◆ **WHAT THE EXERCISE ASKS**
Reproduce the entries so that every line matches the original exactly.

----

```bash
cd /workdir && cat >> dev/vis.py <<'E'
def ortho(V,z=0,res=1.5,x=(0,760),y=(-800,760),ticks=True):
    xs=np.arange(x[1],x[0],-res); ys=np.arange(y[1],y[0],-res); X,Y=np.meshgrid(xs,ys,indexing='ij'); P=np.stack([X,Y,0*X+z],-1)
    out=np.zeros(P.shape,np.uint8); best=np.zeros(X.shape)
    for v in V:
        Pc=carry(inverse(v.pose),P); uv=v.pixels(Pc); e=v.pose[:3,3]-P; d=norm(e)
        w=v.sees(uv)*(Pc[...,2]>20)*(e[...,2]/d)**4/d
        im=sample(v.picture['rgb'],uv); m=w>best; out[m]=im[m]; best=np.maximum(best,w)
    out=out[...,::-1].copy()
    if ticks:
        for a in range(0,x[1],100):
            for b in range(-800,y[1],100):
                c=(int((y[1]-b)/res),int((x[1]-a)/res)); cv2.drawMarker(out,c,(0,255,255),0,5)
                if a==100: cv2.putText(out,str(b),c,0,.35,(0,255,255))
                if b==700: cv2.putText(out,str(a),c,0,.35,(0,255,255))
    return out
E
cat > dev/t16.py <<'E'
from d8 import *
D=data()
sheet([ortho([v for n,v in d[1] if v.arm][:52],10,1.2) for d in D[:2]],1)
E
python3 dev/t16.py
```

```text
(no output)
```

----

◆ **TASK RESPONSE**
```bash
cd /workdir && cat >> dev/vis.py <<'E'
def ortho(V,z=0,res=1.5,x=(0,760),y=(-800,760),ticks=True):
    xs=np.arange(x[1],x[0],-res); ys=np.arange(y[1],y[0],-res); X,Y=np.meshgrid(xs,ys,indexing='ij'); P=np.stack([X,Y,0*X+z],-1)
    out=np.zeros(P.shape,np.uint8); best=np.zeros(X.shape)
    for v in V:
        Pc=carry(inverse(v.pose),P); uv=v.pixels(Pc); e=v.pose[:3,3]-P; d=norm(e)
        w=v.sees(uv)*(Pc[...,2]>20)*(e[...,2]/d)**4/d
        im=sample(v.picture['rgb'],uv); m=w>best; out[m]=im[m]; best=np.maximum(best,w)
    out=out[...,::-1].copy()
    if ticks:
        for a in range(0,x[1],100):
            for b in range(-800,y[1],100):
                c=(int((y[1]-b)/res),int((x[1]-a)/res)); cv2.drawMarker(out,c,(0,255,255),0,5)
                if a==100: cv2.putText(out,str(b),c,0,.35,(0,255,255))
                if b==700: cv2.putText(out,str(a),c,0,.35,(0,255,255))
    return out
E
cat > dev/t16.py <<'E'
from d8 import *
D=data()
sheet([ortho([v for n,v in d[1] if v.arm][:52],10,1.2) for d in D[:2]],1)
E
python3 dev/t16.py
```

```text
(no output)
```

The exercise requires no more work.